One Man Band
Mark Andrews / Andrew Jimenez
2005 US (1st time; big screen)
Two multi-instrument musicians compete for the single coin in a toddler's hands; their greed gets the better of them.
Witty Pixar short, which runs just about short enough for the charm to come off; any longer, and it might just grate.

Cars
John Lasseter
2006 US (1st time; big screen)
Lightning McQueen, a racing car, wants to make it big, but first has a lesson or two to learn from an old abandoned town on what used to be a busy route 66.
Decidedly American affair, oddly nostalgic and neglecting character for sentiment; Pixar has always brought such gusto to facial expressions in its characters, but this freedom doesn't translate well to automobiles. It isn't as succinct as their other efforts, but stands as a visual triumph in its own right, far away from the studio's previous worlds of superheroes, the ocean and a bedroom full of toys.

Wolf Creek
Greg McLean
2004 Australia (2nd time; TV)
Three backpackers, an Australian male and two English tourists, get stranded in the Outback, and take the offered help of a seemingly genuine local.
Effective, confident piece of filmmaking; it looks marvellous, presenting beautiful images of the Australian landscape as if from a postcard, which are contradicted by the brutal violence. The opening hour is a subtle lesson on how to absorb and ultimately wrong-foot the audience; the second hour is a tremendously sustained gore-fest reminiscent of The Texas Chainsaw Massacre.
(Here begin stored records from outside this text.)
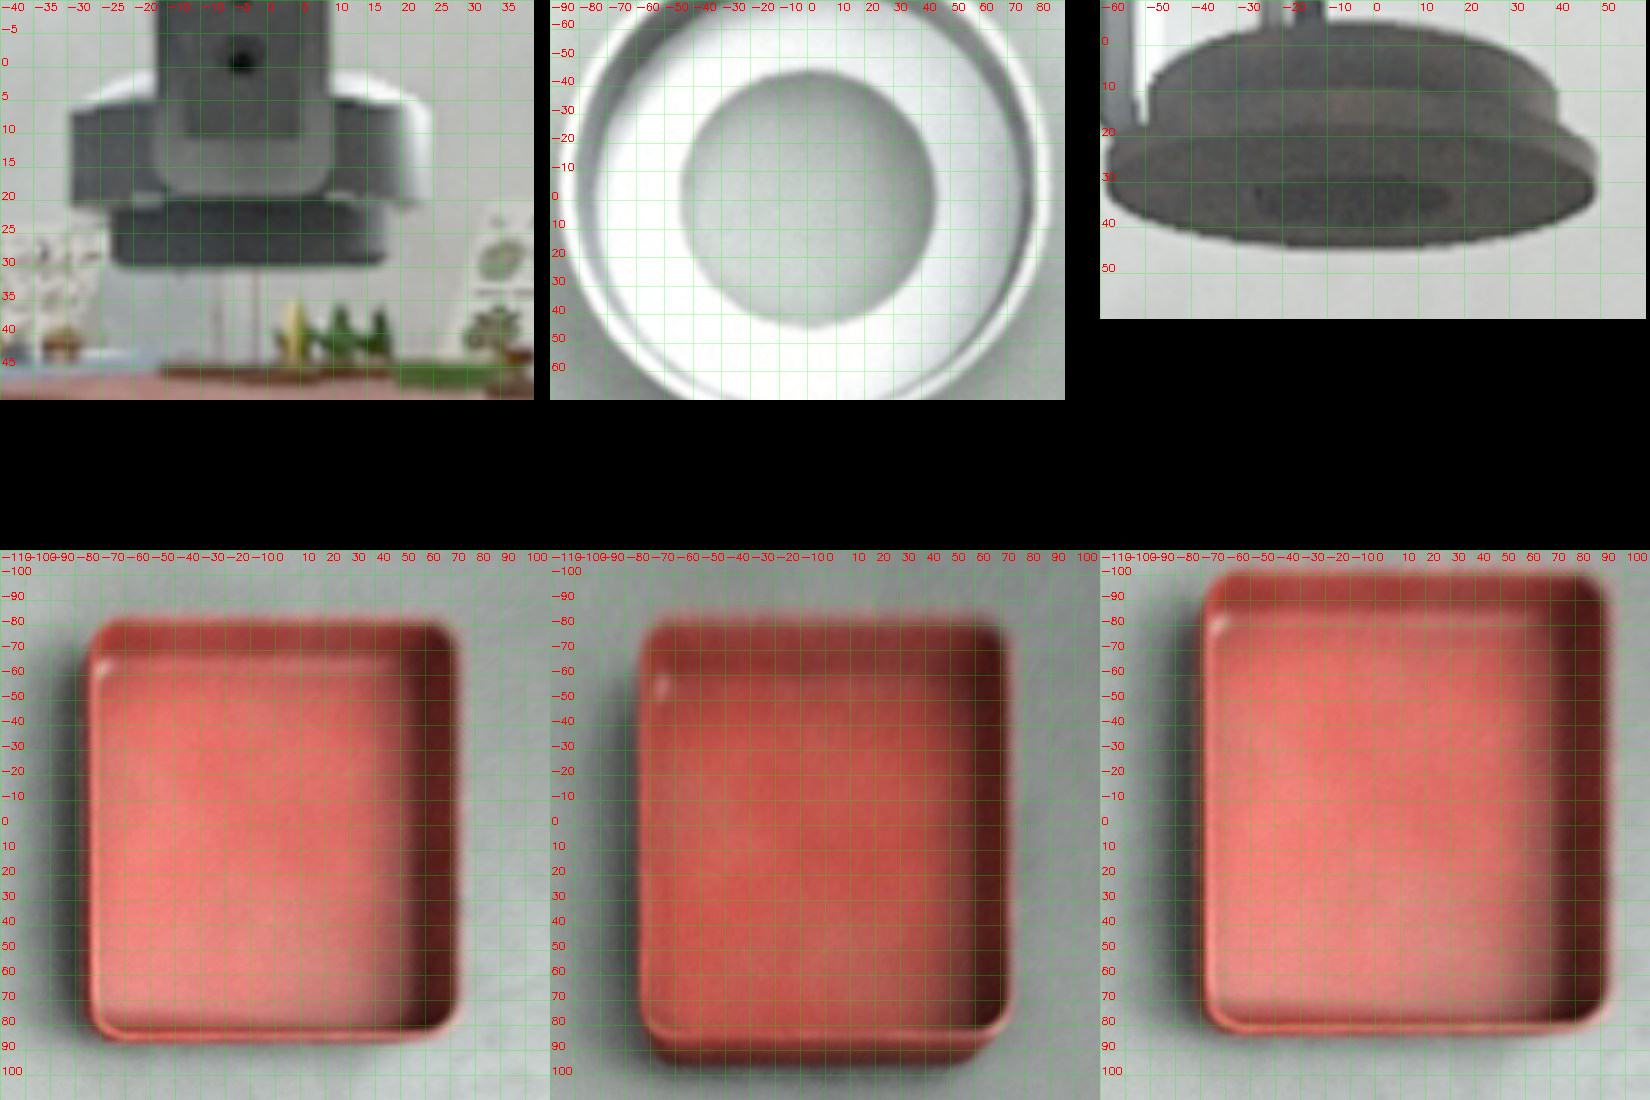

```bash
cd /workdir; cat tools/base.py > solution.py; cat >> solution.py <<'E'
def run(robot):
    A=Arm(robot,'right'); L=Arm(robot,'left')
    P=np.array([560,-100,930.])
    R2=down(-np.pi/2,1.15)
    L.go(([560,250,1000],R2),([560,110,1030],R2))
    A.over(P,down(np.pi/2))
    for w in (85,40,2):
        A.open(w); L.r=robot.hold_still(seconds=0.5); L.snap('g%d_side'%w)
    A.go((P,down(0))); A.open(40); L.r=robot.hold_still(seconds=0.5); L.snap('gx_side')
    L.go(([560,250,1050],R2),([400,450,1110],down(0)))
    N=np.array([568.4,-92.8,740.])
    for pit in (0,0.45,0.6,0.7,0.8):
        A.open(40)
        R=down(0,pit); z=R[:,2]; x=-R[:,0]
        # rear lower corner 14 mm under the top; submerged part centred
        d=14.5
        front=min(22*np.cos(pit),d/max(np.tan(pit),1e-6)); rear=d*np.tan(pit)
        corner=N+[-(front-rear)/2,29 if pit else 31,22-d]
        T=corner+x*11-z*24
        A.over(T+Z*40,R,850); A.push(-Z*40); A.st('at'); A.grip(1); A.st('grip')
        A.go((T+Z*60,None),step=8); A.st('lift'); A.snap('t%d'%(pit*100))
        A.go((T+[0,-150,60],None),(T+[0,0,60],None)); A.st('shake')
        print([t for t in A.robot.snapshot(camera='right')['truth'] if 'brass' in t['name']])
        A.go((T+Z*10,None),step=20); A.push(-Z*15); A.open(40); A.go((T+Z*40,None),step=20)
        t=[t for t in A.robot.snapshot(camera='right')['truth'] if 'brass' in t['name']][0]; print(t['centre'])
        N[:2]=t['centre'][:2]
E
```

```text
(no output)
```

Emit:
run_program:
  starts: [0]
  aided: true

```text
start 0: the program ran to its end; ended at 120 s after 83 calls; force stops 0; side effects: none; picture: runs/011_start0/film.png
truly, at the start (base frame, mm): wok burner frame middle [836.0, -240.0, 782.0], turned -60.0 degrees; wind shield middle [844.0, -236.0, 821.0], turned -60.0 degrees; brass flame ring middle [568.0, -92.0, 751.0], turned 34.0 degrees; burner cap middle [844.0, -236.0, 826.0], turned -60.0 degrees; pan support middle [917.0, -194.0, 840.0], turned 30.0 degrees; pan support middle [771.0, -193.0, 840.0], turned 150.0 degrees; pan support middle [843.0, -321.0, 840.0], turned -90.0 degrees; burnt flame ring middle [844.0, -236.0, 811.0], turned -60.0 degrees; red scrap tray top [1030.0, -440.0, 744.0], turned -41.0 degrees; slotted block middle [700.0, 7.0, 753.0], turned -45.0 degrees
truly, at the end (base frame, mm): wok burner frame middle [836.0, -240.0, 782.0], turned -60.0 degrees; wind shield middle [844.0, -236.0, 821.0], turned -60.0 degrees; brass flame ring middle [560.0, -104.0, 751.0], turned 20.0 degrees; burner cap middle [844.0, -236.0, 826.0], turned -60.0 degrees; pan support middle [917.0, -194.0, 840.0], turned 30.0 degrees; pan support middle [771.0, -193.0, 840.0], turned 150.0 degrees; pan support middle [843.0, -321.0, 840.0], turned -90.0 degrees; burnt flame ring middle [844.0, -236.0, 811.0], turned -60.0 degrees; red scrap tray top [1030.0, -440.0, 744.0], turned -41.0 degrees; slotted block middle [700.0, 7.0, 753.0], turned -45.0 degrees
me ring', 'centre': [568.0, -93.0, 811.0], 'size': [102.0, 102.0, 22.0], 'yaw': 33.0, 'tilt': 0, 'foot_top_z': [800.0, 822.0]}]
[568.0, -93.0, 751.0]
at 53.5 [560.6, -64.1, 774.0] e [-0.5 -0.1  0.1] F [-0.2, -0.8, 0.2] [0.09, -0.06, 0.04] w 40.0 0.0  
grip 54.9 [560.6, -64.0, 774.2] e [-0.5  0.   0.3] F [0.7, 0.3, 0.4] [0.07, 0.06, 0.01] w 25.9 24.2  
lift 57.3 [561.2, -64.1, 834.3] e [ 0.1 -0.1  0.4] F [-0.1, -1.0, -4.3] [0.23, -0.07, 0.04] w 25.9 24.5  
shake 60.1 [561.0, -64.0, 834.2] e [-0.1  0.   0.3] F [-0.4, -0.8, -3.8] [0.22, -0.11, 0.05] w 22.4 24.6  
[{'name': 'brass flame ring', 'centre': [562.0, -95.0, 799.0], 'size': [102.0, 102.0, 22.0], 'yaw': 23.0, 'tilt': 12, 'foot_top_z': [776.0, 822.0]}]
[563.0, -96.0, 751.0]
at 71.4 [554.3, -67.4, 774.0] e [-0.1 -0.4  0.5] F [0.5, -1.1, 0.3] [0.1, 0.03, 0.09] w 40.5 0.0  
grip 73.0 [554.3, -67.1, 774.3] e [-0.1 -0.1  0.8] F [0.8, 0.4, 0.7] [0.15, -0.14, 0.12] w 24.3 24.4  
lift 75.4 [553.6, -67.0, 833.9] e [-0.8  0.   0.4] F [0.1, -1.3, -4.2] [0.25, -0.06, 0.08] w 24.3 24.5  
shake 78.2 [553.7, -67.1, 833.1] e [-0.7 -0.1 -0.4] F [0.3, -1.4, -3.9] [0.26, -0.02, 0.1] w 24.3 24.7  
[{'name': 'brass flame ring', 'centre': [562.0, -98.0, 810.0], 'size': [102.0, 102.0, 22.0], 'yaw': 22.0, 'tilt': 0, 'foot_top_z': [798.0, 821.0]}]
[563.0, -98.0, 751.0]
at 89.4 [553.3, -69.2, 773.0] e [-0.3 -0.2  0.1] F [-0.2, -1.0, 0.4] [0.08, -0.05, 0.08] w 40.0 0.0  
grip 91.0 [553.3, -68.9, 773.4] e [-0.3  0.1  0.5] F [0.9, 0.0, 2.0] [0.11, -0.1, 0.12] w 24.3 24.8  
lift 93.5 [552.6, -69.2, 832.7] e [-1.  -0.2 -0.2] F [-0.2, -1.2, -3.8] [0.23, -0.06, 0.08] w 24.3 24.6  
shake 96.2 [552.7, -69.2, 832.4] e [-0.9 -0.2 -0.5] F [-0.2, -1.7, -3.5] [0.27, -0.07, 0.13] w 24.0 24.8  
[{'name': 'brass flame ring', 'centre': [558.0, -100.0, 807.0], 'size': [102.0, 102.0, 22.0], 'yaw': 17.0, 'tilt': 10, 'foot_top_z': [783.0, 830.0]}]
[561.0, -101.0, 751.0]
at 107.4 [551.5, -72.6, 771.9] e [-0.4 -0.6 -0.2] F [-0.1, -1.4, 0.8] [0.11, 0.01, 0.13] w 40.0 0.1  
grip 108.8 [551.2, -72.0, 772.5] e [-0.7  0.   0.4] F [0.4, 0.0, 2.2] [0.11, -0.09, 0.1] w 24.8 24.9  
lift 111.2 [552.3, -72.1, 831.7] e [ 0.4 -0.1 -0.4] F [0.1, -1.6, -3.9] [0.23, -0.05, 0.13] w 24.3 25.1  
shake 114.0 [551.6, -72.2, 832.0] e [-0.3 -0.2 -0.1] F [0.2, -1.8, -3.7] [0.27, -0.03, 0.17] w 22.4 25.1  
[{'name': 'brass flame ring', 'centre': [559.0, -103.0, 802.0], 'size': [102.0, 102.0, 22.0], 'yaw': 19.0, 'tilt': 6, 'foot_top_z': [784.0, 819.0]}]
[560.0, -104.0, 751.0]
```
Professione: reporter (The Passenger)
Michelangelo Antonioni
1975 France/Italy/US/Spain (1st time; big screen)
A reporter in Africa assumes the identity of a gun-runner who dies of a heart attack in the hotel room next to him.
Thoroughly unpredictable, meandering film without any kind of foreseeable character or narrative arc, presented as a kind of extended travelogue which goes on far too long and burns at too slow a pace; Nicholson's performance is tame and his character is simply uninteresting. The cinematography is fantastic early on, and there are some brilliant cinematic touches throughout, the best of which comes at the very end of the film, where a camera seemingly moves, at a snail's pace, through a barred window, slowly turns around, and is somehow outside the hotel room in which it started its movement.